A Virtual Issue from the ACS Au suite of open access journals provides an overview of the challenges, developments, and long-term consequences of COVID-19.
As we emerge into the post pandemic era, COVID-19 continues to have a lasting impact – both on society and the research ecosystem. Now, articles from across the ACS Au suite of journals have been collated into a Virtual Issue, highlighting considerations for fundamental research as well as ways to mitigate future outbreaks.

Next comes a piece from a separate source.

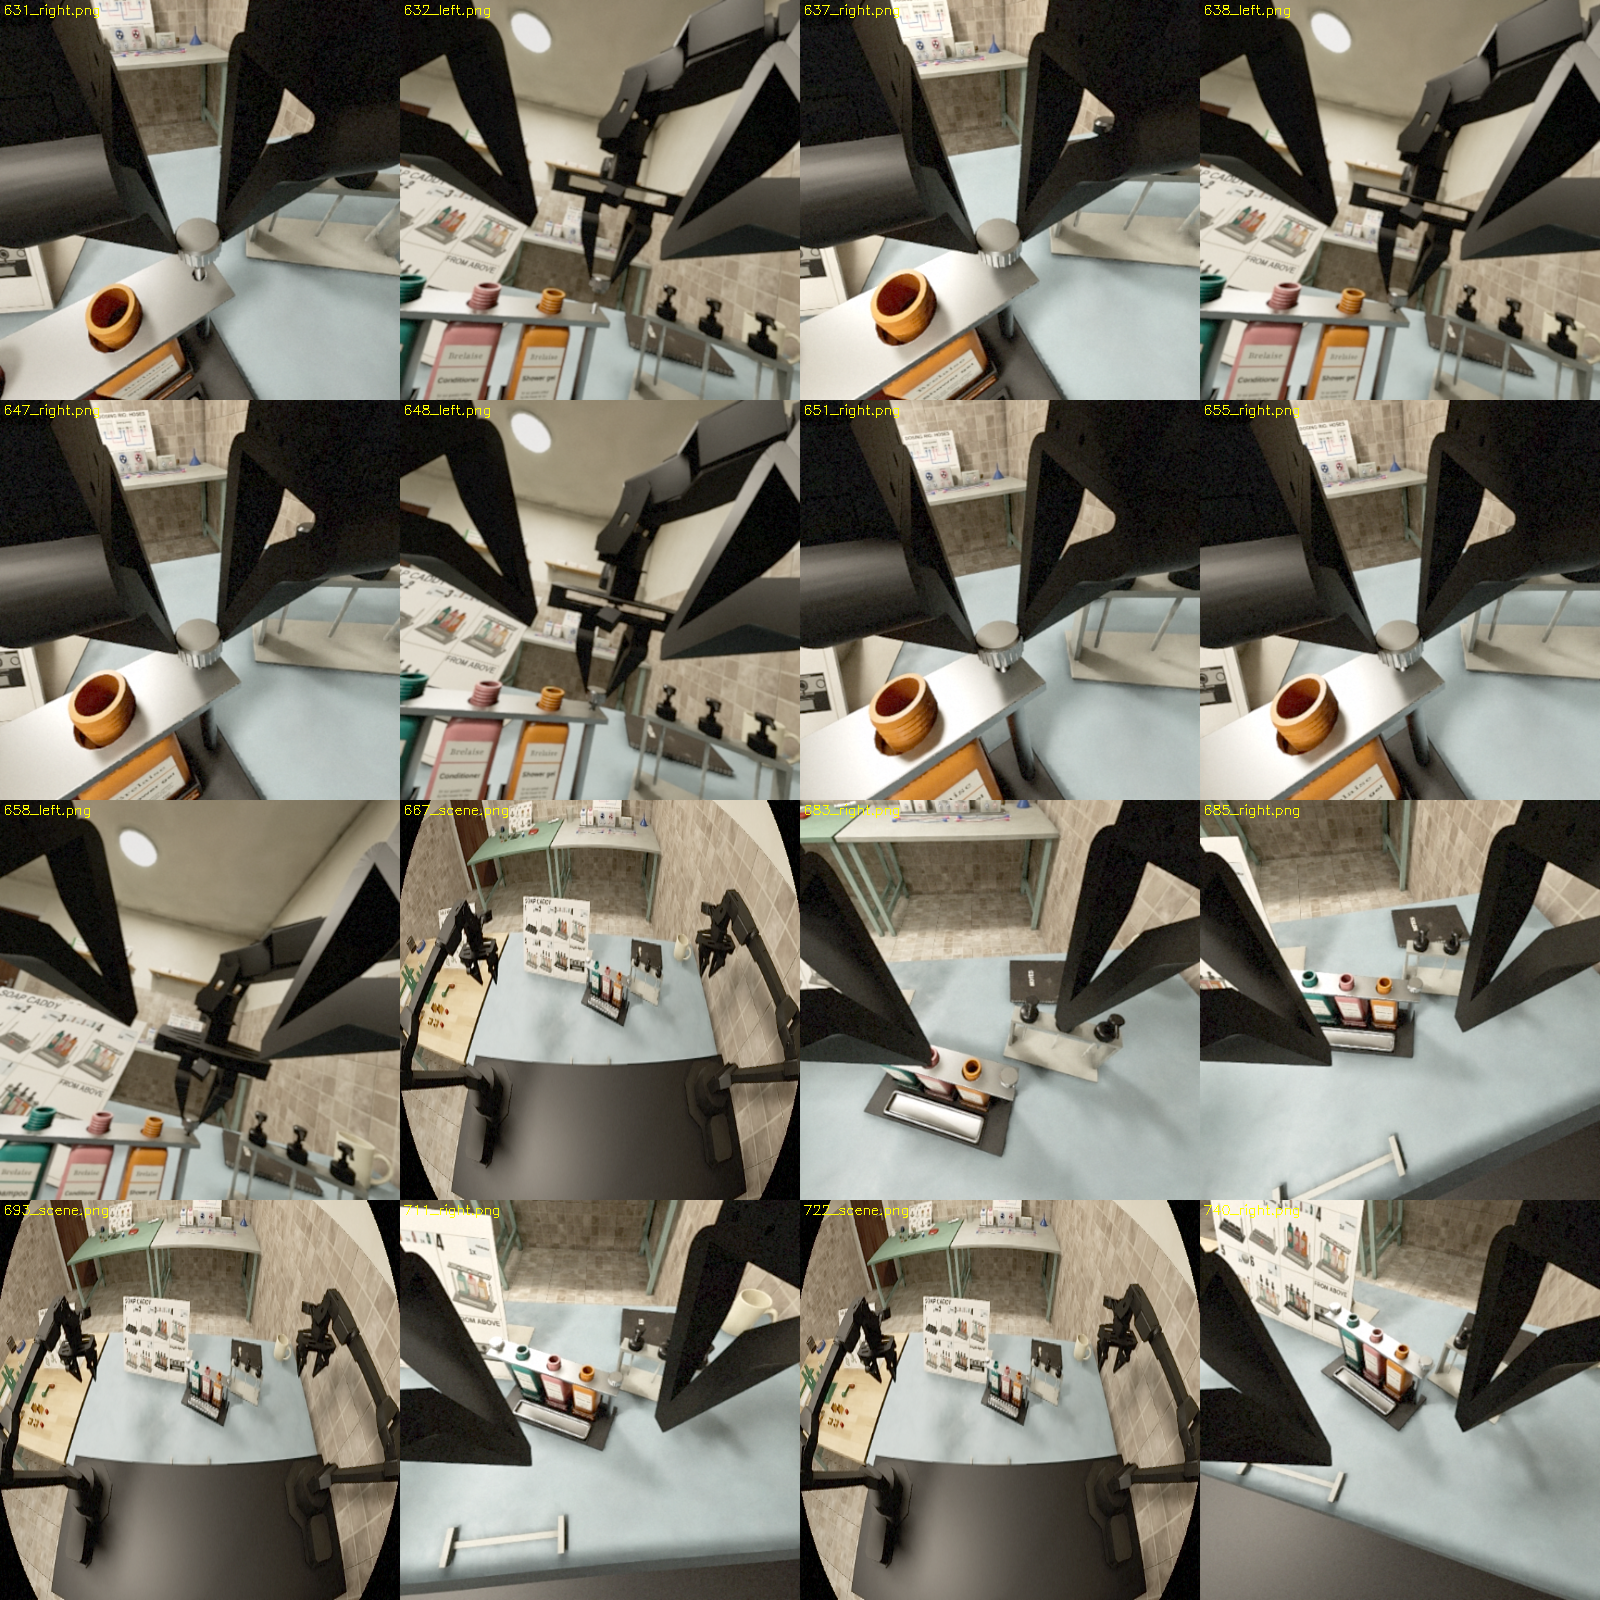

This collection includes work in diverse fields including physical chemistry, medicinal chemistry, measurement science, nanoscience, polymers, and the environment. Here, we review a selection of the articles included and encourage you to explore the Virtual Issue in its entirety—all articles are open access and available for everyone to read and download.
Detecting COVID-19
During the pandemic, luciferase-based biosensors have played a vital role in both the study of the virus and in drug development. Luciferase has been isolated from around 30 living systems, including fireflies, sea pansies, and deep-sea shrimp. Two key advantages of these bioluminescent biosensors over their fluorescent counterparts are a higher dynamic range and improved performance in in vivo models. A review published in ACS Nanoscience Au highlights the applications for luciferase-based biosensors in virology, from quantifying protease activity to examining viral cell entry. These tools could be the key to solving future pandemics, and they could be used as surrogate markers for understanding aspects of viral function and detecting infections or immunity.
Detection was also the topic for an international team looking at a new assay based on mass spectroscopy. During the pandemic, COVID-19 diagnosis was performed almost exclusively by reverse transcription polymerase chain reaction (RT-PCR), but there are other possible methods. The paper, published in JACS Au, showcases an alternative test that relies on viral proteins instead of RNA. Importantly, this could allow measurements of viral shedding and infection potential, which cannot be done with RNA alone. The resulting assay is also less prone to contamination than RT-PCR and uses reagents that are most cost-effective and widely available.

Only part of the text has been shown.